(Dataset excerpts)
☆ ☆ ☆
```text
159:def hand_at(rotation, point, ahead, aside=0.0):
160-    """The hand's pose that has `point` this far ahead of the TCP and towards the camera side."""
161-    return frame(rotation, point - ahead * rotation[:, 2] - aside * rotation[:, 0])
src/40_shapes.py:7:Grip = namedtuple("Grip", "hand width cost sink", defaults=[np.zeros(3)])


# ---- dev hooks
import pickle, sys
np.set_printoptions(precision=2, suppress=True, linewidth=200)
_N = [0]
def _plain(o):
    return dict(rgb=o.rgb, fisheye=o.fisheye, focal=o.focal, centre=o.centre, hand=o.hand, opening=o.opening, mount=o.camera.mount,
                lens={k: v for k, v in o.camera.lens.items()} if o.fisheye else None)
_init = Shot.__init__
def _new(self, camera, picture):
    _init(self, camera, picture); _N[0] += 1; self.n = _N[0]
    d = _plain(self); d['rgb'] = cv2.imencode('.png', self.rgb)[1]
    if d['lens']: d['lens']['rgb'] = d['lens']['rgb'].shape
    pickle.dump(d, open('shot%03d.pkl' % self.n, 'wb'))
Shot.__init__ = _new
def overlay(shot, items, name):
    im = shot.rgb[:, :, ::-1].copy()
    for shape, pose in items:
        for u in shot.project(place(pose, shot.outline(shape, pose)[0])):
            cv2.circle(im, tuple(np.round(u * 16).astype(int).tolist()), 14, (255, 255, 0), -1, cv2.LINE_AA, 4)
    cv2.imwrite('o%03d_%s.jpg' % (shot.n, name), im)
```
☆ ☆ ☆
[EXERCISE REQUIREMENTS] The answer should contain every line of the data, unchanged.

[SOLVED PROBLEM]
```text
159:def hand_at(rotation, point, ahead, aside=0.0):
160-    """The hand's pose that has `point` this far ahead of the TCP and towards the camera side."""
161-    return frame(rotation, point - ahead * rotation[:, 2] - aside * rotation[:, 0])
src/40_shapes.py:7:Grip = namedtuple("Grip", "hand width cost sink", defaults=[np.zeros(3)])


# ---- dev hooks
import pickle, sys
np.set_printoptions(precision=2, suppress=True, linewidth=200)
_N = [0]
def _plain(o):
    return dict(rgb=o.rgb, fisheye=o.fisheye, focal=o.focal, centre=o.centre, hand=o.hand, opening=o.opening, mount=o.camera.mount,
                lens={k: v for k, v in o.camera.lens.items()} if o.fisheye else None)
_init = Shot.__init__
def _new(self, camera, picture):
    _init(self, camera, picture); _N[0] += 1; self.n = _N[0]
    d = _plain(self); d['rgb'] = cv2.imencode('.png', self.rgb)[1]
    if d['lens']: d['lens']['rgb'] = d['lens']['rgb'].shape
    pickle.dump(d, open('shot%03d.pkl' % self.n, 'wb'))
Shot.__init__ = _new
def overlay(shot, items, name):
    im = shot.rgb[:, :, ::-1].copy()
    for shape, pose in items:
        for u in shot.project(place(pose, shot.outline(shape, pose)[0])):
            cv2.circle(im, tuple(np.round(u * 16).astype(int).tolist()), 14, (255, 255, 0), -1, cv2.LINE_AA, 4)
    cv2.imwrite('o%03d_%s.jpg' % (shot.n, name), im)
```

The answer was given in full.